New way found to induce programmed cell death

Innovative technique to cause apoptosis could lead to new approaches to treating cancer.

cancer cell  (photo credit: Thinkstock/Imagebank)
cancer cell
(photo credit: Thinkstock/Imagebank)
An innovative technique to cause apoptosis – programmed cell death – that could lead to new approaches to treating cancer has been developed by researchers at the Hebrew University of Jerusalem and the Weizmann Institute of Science in Rehovot.
Apoptosis, a complex process that occurs through networks of proteins that interact with each other, is an essential defense mechanism against the spread of abnormal cells such as cancer. Cancer cells usually avoid this process due to mutations in the genes that encode the relevant proteins, with the result that the cancer cells survive and take over while healthy cells die.
The research, led by HU graduate student Chen Hener-Katz and with collaboration by Prof. Assaf Friedler of the university’s institute of chemistry and Weizmann Prof. Atan Gross, was published in the Journal of Biological Chemistry.
The study examined the interaction between two important proteins involved in cell death: mitochondrial carrier homologue 2 (MTCH2), which was discovered in Gross’s lab, and truncated BID (tBID), which are both involved in the apoptotic process. The researchers found a critical step in initiating apoptosis in the regions of the two proteins that are responsible for binding to each other.
Following their discovery, the researchers developed short synthetic protein fragments, or peptides, that mimicked the areas on the proteins that bind to each other, and by doing so inhibited this binding. In lab experiments conducted on cell cultures, this caused cancer cells of human origin to die.
“These protein segments could be the basis of future anti-cancer therapies in cases where the mechanism of natural cell death is not working properly,” said Friedler. “We have just begun to uncover the hidden potential in the interaction between these proteins. This is an important potential target for the development of anticancer drugs that will stimulate apoptosis by interfering with its regulation.”
EXPLAINING CANCER TO KIDS
Cancer is difficult for a child to understand, and if the person who is ill is his or her mother, it makes it even more difficult to tell the truth. Sivan Rosen Geta, a young Israeli mother, tragically found herself in this situation and decided to write a children’s book to explain the situation to her daughter Maya. It was originally published in Hebrew and has now been translated into English, with the title Cancer, and not the Zodiac Crab. The author, who lives in Afula and was first diagnosed at 18 with the rare type of cancer, adenoid cystic carcinoma, was treated successfully and married before she was 22. Yet the tumor metastasized and spread to various organs.

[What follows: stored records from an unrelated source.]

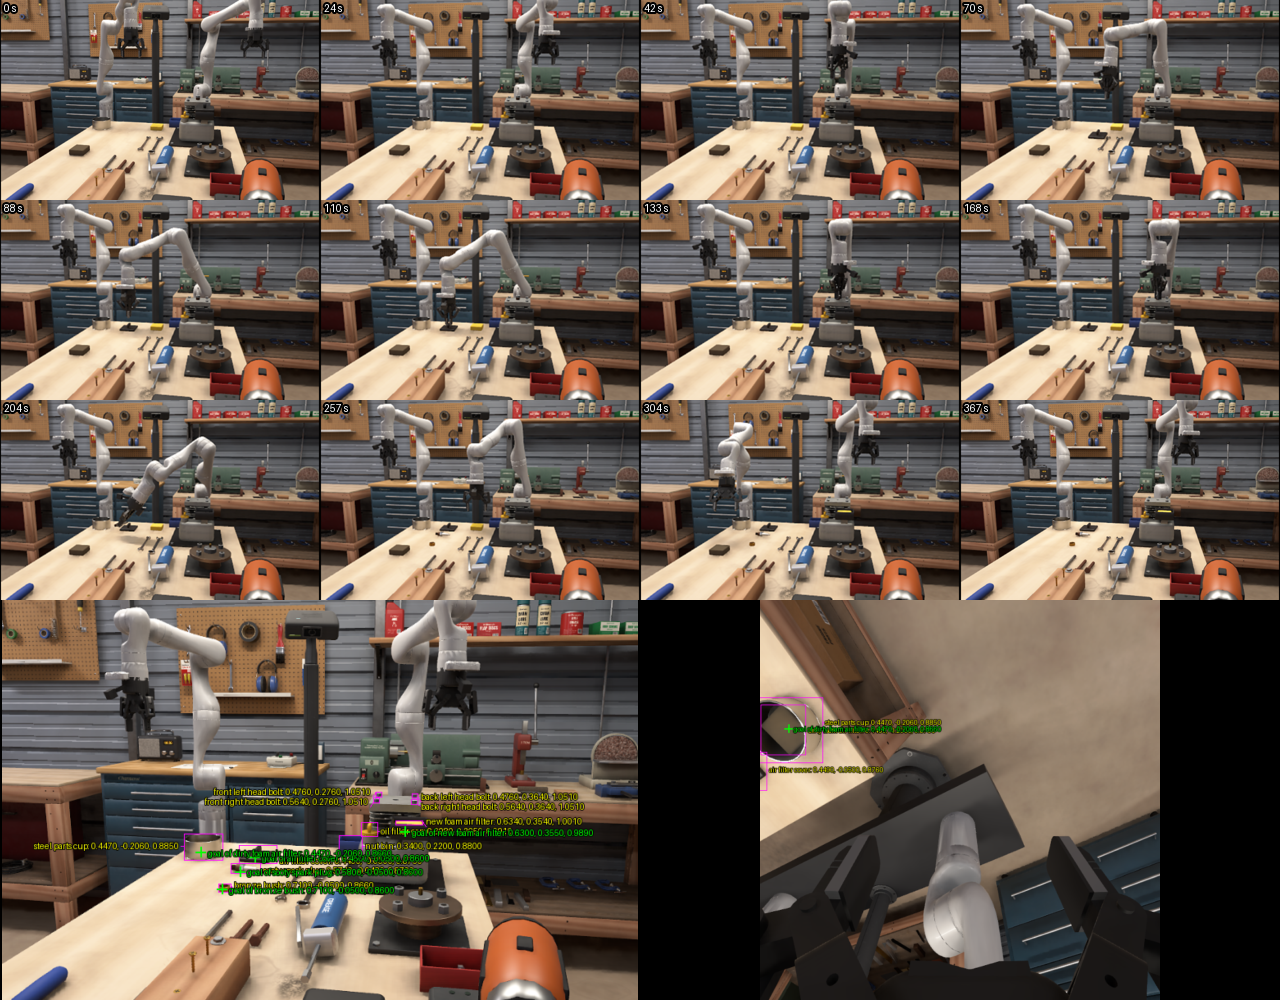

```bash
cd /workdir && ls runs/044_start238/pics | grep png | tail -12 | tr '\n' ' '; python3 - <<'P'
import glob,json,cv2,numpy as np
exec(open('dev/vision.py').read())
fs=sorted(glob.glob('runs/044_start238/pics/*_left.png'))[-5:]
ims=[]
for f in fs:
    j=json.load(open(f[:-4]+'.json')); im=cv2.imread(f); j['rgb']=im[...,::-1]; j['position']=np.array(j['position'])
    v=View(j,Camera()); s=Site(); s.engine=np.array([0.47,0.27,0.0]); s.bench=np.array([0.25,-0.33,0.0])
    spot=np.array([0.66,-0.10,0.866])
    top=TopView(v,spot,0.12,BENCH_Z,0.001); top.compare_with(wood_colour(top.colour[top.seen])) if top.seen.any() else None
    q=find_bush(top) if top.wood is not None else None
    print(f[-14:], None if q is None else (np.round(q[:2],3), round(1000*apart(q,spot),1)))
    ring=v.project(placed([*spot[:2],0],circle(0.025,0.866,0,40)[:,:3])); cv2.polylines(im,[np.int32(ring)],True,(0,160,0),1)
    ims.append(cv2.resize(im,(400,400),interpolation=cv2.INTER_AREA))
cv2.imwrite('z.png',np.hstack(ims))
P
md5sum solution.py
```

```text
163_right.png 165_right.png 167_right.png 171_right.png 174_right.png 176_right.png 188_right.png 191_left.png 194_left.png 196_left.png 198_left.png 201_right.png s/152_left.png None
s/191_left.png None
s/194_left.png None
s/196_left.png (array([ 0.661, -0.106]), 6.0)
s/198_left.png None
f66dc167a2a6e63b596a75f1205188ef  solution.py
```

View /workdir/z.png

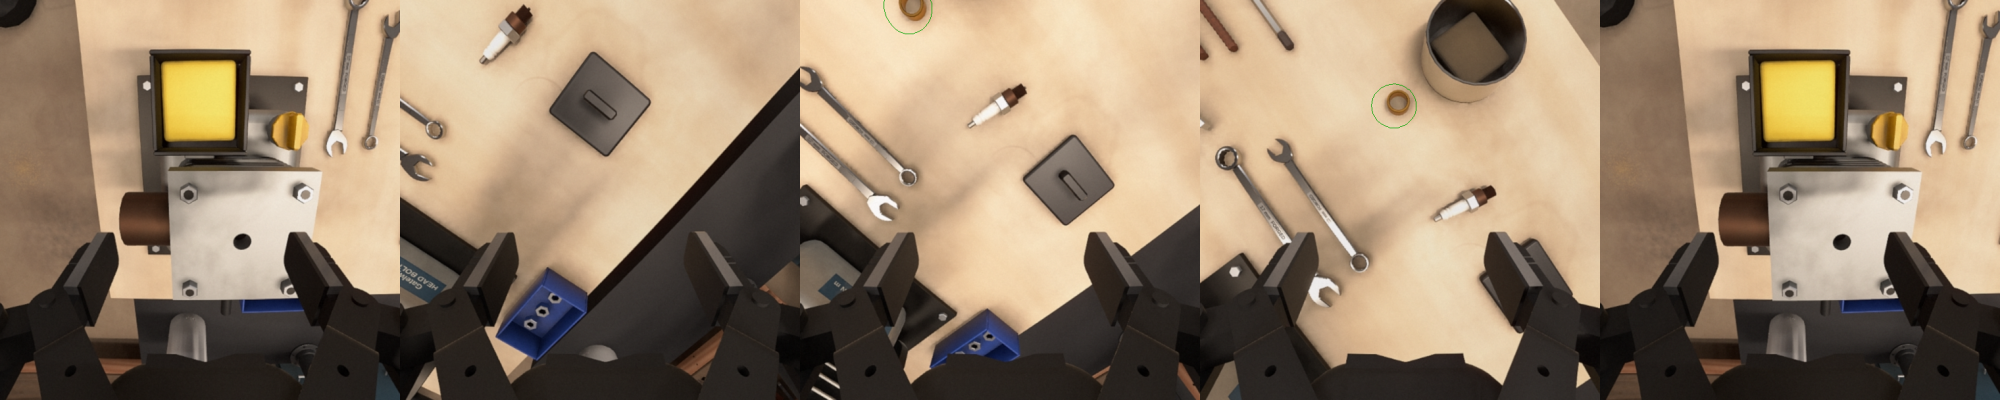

Determined to be a mother, Geta got pregnant and had a girl, Maya. “I looked for tools that could help me explain the disease and its consequences to our only daughter,” she said. But as Geta couldn’t find any, she wrote her own book in Hebrew and drew the colorful illustrations. Now the hardcover book has been released (www.sivanrg.com).
“I hope wholeheartedly that this book will help children and parents who are exposed to cancer, to simplify for them the difficult terms related to and derived from cancer and to get through this difficult challenge as easily as possible, while constantly believing that it can be beaten,” she writes in the foreword. The storyteller is a little girl whose mother has cancer and, like Geta, goes abroad for medical treatment, leaving her with her grandmother.
“Cancer, enough, go away!” the book ends.
“Just go, get out and never come back, not even for a day.” May it be so.